During down-market periods, formulas tend to be slightly higher, but in an up market, cash leads over the formula.
“If you thought there were large differences, this does not show that,” he said.
Ward’s research gleaned from mandatory price reporting and surveys among producers showed contracts, grids and other agreements have grown over time.
From 2002-03, more packers in Canada were feeding their own cattle while the U.S. had more contract agreements. Packer ownership in the U.S. usually runs below 10 percent but other marketing agreements were set for about 45 percent of the available cattle between 2001-04.
Producer-owned facilities might yield better prices. The U.S. Premium Beef co-operative formed in 1997 provided a way for feeders to create their own captive supplies with increased premiums among member owners.
The average producer got $15-$20 US per cwt. more selling to the co-op than the open market. Producers offering better cattle might receive $45-$60 over average cash market prices.
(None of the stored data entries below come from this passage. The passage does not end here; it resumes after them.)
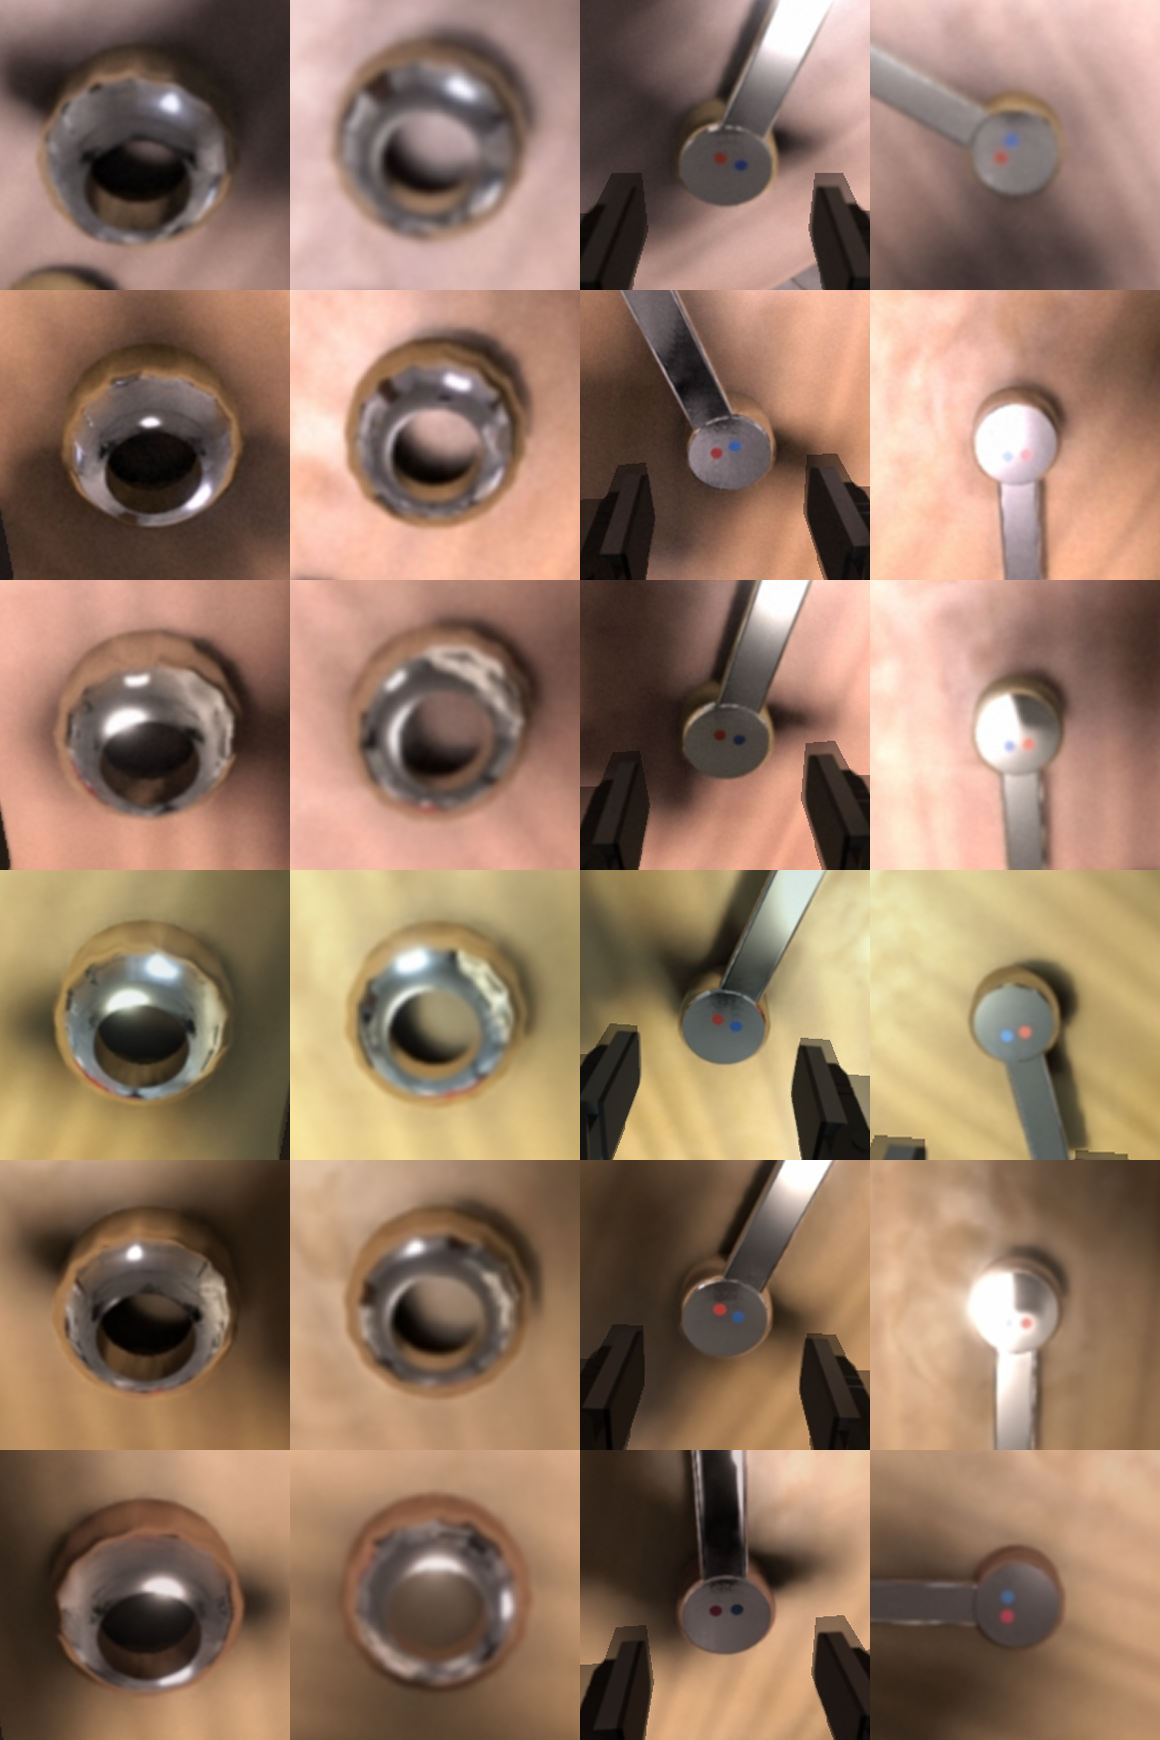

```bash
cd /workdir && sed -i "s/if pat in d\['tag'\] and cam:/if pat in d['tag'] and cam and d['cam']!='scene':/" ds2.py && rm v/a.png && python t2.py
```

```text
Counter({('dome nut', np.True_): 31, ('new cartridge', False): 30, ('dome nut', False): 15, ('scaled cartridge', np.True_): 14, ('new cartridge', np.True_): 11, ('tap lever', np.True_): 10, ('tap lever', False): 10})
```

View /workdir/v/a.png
However, when questioned, U.S. producers did not seem to want more co-operatives to gain better prices.
Overlapping motives were reported for moving toward grid pricing.
The American producers said agreements gave them carcass premiums, access to carcass data and overall higher prices.
Canadians were asked what might encourage them to do more grid pricing. They said these agreements might yield higher prices, premiums for better carcasses and increased competition among packers.
Canadians were less apt to call for a limit on contracting between packers and feeders.
While they wanted more co-operatives, they did not feel the current packer operations should be broken into smaller companies.
Their U.S. counterparts think restraints should be put on contracts between packers and feedlots.
When it comes to price discovery, the feeders on both sides agree declining cash market trades are harmful to the industry.
Opinion was mixed between U.S. and Canadian feeders whether negotiated cash prices are preferred to formula prices, and whether formula prices should be tied to boxed beef or retail prices.
Canadians believe formula trades should be tied to the boxed beef market whereas the U.S. feeders were split on this.
Prices paid to Canadians tend to be tied to plant costs.
When asked whether packers should be allowed to own or feed cattle, 60 percent of Canadians said there should to be a limit. U.S. opinion was split on this matter.
Regulatory agencies in the U.S. have not halted the trend toward more captive supplies and potentially reduced competition. Increased levels of captive supply have been gradual and have not triggered anti-trust or anti-competition investigation.
Overall, Ward found the captive supply issue is contentious in both countries but the solution is elusive and he does not expect changes soon.